Five things you may have missed in the FOMC meeting minutes


Late yesterday, the United States Federal Open Market Committee (FOMC) released the minutes from its January meeting on interest rates.

And, while many reported on the Fed’s caution with cutting rates too soon, we’re betting you already knew that.

Here, five things from the FOMC meeting minutes which you may not have picked up on:

1. Don’t expect inflation to go away as fast as interest rates

The minutes explicitly stated that “the staff placed some weight on the possibility that further progress in reducing inflation could take longer than expected.”

2. Economic growth may come slower than America realises

The data available at the time of the January 30–31 meeting indicated that growth in U.S. real gross domestic product (GDP) was solid in the fourth quarter of 2023 but had stepped down from the third quarter’s strong pace.”

The minutes added that “private domestic final purchases— which often provides a better signal than GDP of underlying economic momentum—also rose solidly, though at a slower rate.”

3. The U.S. labour market is not out of the woods yet

Increasing jobs and decreasing unemployment (and the increased spending that comes with those things) is the backbone of real economic growth.

To this end, things are improving but are not without risks of backpedalling, as the minutes said that “the unemployment rate remained at 3.7 percent in December, the same as its third-quarter average.”
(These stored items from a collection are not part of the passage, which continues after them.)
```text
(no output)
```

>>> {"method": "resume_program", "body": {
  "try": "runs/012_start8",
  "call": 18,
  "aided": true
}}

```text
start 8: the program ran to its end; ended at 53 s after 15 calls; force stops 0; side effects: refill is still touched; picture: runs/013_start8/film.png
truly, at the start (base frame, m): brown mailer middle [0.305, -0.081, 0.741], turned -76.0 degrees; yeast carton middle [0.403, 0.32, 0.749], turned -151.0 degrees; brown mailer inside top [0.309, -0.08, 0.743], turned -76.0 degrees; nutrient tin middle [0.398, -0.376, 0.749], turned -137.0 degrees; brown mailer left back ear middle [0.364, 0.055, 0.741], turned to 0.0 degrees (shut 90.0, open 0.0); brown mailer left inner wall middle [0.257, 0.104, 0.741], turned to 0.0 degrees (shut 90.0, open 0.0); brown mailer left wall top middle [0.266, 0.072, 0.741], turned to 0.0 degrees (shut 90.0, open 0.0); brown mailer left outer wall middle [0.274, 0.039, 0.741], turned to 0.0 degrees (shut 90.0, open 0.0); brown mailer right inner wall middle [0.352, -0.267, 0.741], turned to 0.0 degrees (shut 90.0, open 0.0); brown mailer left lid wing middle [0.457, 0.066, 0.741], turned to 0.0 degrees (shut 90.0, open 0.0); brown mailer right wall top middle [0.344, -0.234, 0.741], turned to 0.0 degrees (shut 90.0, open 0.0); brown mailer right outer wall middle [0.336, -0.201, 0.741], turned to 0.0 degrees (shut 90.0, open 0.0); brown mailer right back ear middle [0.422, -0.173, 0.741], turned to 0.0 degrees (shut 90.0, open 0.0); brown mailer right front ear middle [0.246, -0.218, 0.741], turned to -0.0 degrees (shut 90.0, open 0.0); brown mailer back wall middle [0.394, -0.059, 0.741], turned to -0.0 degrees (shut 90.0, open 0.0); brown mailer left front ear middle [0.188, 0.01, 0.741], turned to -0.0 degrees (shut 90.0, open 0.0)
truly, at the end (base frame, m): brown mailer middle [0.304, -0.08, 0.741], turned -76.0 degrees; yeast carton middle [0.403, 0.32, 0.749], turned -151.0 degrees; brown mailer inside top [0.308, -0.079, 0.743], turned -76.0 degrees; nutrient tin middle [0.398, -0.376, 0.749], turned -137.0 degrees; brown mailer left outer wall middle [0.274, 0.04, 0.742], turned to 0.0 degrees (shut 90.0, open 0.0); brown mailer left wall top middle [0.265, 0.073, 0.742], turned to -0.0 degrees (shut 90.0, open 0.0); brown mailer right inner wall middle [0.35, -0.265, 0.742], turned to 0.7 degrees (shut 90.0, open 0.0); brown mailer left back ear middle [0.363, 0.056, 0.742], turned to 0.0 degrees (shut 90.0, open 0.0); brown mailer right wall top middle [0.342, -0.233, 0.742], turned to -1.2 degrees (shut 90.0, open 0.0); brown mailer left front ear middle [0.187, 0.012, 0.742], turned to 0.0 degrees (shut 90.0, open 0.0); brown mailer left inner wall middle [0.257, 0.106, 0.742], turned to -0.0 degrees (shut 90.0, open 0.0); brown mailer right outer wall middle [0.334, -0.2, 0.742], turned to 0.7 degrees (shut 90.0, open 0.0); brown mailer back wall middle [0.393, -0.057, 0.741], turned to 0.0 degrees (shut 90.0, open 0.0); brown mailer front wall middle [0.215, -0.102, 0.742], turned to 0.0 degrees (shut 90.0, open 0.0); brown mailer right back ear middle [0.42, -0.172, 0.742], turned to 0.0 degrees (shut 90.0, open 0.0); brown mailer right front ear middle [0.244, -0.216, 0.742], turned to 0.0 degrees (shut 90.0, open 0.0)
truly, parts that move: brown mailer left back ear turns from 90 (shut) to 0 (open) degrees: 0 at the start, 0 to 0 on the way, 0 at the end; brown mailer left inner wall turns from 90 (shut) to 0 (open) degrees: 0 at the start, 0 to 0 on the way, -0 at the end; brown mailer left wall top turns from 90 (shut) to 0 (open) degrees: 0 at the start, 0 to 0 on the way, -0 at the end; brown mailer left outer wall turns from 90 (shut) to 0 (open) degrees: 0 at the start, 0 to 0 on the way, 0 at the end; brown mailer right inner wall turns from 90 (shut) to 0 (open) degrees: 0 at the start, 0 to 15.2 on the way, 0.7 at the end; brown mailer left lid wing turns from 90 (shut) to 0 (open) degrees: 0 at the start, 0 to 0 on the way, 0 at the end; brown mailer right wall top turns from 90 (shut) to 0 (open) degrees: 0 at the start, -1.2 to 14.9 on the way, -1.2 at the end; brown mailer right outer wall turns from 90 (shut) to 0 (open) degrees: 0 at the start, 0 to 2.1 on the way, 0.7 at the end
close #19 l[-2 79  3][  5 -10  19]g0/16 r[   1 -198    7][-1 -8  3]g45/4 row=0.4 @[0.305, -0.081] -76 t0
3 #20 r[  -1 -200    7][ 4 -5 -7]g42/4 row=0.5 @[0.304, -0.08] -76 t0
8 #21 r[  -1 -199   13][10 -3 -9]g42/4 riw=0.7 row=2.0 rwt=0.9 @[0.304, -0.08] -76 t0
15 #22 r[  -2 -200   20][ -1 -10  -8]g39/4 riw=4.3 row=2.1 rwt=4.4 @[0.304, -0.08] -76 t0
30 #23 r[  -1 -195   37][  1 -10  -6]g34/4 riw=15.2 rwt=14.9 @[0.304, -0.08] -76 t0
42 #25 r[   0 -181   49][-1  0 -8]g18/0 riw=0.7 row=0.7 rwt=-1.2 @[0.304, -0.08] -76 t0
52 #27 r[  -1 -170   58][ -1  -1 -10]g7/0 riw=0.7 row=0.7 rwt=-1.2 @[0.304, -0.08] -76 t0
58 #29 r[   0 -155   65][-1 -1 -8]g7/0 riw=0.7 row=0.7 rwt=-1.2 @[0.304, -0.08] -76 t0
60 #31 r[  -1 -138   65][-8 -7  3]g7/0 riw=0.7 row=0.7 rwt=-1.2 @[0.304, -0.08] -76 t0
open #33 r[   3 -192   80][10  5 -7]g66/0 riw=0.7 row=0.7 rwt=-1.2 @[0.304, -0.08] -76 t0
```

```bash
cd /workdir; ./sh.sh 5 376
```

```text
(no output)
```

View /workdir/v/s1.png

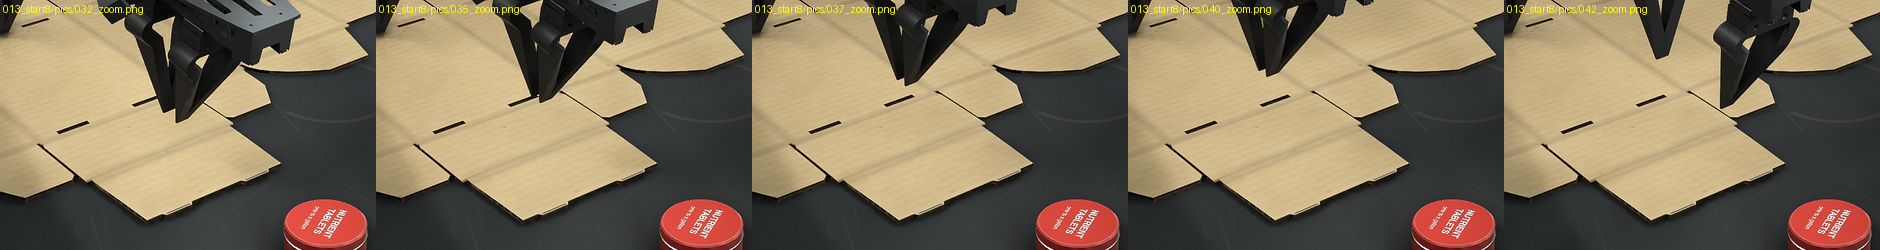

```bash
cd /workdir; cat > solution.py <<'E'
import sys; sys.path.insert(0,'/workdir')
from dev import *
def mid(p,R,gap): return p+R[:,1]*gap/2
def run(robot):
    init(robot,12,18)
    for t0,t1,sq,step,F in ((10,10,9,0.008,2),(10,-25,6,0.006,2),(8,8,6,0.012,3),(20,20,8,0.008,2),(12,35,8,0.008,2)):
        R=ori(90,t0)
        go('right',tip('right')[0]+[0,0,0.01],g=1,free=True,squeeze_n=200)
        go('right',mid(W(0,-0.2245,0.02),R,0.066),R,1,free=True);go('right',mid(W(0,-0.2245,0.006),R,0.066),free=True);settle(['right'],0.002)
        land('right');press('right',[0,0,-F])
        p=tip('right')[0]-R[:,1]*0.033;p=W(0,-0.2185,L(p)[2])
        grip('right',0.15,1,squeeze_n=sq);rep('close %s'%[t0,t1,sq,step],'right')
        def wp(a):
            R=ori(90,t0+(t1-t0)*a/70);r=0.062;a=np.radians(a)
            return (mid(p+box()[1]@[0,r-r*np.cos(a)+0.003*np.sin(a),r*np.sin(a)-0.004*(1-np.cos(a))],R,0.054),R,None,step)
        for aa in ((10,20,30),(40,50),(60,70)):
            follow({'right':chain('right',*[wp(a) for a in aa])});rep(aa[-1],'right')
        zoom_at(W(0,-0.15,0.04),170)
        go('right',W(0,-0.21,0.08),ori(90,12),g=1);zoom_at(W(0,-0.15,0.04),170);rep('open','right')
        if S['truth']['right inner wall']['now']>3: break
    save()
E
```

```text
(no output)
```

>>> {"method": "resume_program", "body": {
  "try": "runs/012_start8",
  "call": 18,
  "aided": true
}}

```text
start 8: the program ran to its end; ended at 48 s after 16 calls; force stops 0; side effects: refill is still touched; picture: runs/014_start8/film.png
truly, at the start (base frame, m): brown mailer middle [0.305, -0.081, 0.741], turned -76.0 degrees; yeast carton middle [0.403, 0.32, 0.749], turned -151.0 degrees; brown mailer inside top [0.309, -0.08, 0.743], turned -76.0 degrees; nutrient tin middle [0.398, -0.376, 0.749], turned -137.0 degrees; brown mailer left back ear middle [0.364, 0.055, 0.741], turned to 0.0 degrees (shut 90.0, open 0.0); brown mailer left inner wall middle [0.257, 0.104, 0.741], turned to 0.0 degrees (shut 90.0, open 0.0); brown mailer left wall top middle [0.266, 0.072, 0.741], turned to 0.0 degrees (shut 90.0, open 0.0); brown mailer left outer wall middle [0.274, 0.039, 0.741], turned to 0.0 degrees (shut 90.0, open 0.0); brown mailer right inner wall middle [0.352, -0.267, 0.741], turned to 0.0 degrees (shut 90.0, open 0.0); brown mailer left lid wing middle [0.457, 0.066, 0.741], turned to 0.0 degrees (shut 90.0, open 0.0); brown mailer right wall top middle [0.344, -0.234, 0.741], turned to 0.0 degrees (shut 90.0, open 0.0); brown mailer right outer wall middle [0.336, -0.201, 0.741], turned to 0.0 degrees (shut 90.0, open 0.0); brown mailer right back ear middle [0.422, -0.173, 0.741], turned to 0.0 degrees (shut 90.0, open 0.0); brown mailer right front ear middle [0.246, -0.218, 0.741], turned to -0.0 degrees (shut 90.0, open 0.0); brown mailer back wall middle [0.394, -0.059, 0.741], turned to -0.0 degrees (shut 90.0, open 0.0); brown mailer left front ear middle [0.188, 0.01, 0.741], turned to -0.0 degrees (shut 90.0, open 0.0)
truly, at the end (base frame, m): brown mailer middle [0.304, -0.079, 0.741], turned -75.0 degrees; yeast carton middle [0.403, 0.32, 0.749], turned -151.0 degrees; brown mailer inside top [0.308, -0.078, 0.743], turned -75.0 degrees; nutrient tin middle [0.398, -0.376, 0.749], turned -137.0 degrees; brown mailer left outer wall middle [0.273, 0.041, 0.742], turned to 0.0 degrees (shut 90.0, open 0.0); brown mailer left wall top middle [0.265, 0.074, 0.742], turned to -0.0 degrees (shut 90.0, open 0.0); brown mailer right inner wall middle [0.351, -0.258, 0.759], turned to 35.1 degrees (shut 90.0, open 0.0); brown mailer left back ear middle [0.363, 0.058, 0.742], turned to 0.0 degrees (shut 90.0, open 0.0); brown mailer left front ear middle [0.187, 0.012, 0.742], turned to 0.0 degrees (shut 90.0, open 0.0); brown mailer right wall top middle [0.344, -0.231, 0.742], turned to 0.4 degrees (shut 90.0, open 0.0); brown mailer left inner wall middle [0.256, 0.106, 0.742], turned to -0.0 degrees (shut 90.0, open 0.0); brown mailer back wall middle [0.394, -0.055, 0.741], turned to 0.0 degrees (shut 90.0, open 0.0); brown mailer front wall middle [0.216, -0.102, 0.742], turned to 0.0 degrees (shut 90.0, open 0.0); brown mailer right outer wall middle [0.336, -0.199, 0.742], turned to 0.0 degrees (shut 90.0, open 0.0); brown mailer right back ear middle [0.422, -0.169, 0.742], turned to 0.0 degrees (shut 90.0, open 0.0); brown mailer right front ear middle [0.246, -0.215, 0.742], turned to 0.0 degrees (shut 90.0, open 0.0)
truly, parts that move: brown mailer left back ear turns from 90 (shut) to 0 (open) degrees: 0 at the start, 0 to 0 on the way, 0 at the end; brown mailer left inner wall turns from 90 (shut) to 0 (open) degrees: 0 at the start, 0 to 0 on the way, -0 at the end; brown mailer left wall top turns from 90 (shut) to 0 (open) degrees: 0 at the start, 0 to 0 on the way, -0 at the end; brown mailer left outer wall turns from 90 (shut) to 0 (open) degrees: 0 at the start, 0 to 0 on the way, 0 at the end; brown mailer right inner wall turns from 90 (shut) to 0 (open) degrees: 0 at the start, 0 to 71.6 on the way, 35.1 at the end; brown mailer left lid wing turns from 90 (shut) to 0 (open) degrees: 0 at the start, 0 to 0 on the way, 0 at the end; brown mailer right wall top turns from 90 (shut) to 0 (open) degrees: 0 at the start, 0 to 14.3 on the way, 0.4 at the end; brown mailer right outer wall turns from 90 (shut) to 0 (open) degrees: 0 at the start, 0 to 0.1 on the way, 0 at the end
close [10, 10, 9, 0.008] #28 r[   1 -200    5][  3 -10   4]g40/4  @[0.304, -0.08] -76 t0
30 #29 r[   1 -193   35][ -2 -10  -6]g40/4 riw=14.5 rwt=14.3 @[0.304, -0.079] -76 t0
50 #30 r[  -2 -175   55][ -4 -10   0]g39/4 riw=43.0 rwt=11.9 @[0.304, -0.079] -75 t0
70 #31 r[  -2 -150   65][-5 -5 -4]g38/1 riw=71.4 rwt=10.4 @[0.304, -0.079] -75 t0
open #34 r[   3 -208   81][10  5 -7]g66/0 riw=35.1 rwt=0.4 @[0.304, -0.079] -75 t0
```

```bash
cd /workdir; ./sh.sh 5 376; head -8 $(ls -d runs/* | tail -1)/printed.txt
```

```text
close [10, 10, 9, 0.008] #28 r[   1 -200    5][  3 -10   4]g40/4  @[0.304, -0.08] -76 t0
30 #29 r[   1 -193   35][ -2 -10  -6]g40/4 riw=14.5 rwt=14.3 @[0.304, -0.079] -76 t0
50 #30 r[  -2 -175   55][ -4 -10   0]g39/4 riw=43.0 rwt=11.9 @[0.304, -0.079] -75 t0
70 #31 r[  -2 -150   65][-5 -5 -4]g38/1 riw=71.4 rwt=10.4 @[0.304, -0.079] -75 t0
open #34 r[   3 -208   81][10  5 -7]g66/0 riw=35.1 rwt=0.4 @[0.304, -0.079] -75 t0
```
But qualified this, adding that:

However, the labour force participation rate moved down, as did the employment-to-population ratio… The private-sector job openings rate was little changed in November and December.”

4. Gold as an investment has taken a knock, in the wake of a stronger dollar and stock market

The good news for investors is that the stock market is in a stable place, and so is the dollar, but this does bring a downside for the gold price:

The one-month option-implied volatility on the S&P 500 increased somewhat over the period but remained low by historical standards.”

And as for the USD:

Movements in foreign markets over the intermeeting period were modest, on net, with most foreign asset prices and the exchange value of the dollar little changed.”

5. The U.S. financial sector is particularly exposed to risk right now

Finally, and perhaps most concerningly, that financial industry stalwarts like banks had “notable” risk and were over-leveraged in this time, exposing them to danger should the tides turn unexpectedly.

The fair value of banks’ longer-term fixed-rate assets, including loans, increased in the fourth quarter as longer-term interest rates decreased, though banks remained vulnerable to significant increases in longer-term interest rates.”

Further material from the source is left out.